Wednesday, August 17, 2011

I entered three races with my 1970 H-D Sprint ERTT at Mosport: the primary class, P1350; the 'bump-up class, P2 lightweight; and the P1/P2 Masters race for riders over 50(?) years old on those period bikes. Sat. P1350 heat was combined with P1 Open, Pre-'65 500 and Pre-50. I had a great scrap with Doug Forbes and Peter Hurst on P1 Open bikes and Peter(?) Brubaker on a Pre'65 500. That's Hurst's 750 Norton I'm trying to go around in the lower photo. I was ahead of each of the three at one time or another, but ended up 3rd O.A. and 1st in class behind Forbes and Hurst. In Sun. final, they had a two wave start with P1350 gridded behind the bigger bikes, so I couldn't annoy those three as I had in the heat, but did win my class.

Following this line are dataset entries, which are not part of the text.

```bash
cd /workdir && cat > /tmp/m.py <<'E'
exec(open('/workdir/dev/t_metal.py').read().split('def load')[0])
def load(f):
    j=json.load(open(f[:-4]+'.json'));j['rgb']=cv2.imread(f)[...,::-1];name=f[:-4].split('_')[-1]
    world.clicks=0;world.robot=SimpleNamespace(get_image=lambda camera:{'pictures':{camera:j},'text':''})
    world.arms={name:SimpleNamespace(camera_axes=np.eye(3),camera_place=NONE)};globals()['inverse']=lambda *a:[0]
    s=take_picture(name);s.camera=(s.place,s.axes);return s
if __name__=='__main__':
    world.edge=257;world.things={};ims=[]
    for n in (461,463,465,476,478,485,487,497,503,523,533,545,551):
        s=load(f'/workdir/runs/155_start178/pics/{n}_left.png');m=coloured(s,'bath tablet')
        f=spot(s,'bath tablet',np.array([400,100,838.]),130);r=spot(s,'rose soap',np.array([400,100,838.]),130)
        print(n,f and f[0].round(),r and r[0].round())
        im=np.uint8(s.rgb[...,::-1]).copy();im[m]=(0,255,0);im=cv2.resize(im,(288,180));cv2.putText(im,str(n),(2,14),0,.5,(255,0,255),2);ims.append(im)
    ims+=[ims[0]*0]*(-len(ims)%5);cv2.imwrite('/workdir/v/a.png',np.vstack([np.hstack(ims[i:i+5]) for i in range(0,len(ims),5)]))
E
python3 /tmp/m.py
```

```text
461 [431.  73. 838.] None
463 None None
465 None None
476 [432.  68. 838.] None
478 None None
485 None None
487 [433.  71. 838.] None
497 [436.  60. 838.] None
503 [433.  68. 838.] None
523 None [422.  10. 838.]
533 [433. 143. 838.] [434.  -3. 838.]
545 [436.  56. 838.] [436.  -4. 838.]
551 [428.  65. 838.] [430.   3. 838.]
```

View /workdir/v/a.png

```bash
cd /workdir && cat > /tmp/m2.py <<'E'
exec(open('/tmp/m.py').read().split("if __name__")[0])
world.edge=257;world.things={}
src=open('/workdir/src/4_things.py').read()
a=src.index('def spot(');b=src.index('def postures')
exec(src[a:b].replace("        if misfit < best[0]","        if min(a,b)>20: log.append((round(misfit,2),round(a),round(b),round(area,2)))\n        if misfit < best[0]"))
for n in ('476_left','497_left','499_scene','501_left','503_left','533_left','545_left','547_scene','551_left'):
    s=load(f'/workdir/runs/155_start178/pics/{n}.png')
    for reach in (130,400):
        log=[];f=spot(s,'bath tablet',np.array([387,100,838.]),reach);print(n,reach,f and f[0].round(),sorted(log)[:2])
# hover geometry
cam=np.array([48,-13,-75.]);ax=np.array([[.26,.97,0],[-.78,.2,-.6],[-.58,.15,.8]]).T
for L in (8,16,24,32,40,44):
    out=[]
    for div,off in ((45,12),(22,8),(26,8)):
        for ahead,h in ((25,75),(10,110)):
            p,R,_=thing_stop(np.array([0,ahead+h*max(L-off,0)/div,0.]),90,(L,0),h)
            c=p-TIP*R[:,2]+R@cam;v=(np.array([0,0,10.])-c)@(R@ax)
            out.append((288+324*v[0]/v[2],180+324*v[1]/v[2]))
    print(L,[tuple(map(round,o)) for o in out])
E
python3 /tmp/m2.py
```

The P2 lwt heat was combined with p1500 and Dave Crussel on his Kawasaki Bighorn (P2 lwt) dogged Jody Pearce on a 500 Honda twin(P1500) and the two gradually pulled away from me. After finishing 3rd O.A. and 2nd in class, my carb fell off on the cool off lap. I was able to shove it on and ride back to the pits. I quickly safety wired it on and went out in the P1/P2 Masters race, which had no heat, just a 8 lap final. On the last lap, while running 3rd or 4th O.A., the wire broke and my carb fell off again. I stopped in turn #2 and shove it back on and bumped started the bike down the hill. Holding the carb on with my left hand, I rode back to the pits, thinking I could cross the finish line in the hot pit, but apparently it doesn't work that way at Mosport and I was listed as a DNF even though I did the 8 laps. Sunday, I carefully mounted the carb and used 0.041" safety wire rather than the 0.032" I had used Sat. and managed to get through the whole day without the carb falling off. In the P2 Lwt final, Tim Tilghman on Frank Gianinni's CB 350 Honda special, swapped back and forth with Crussel's Bighorn (after sandbagging in Sat. heat), with Crussel just beating him, with me a distant 3rd. The rain held off, another bonus for a well run event on one of the great tracks of North America.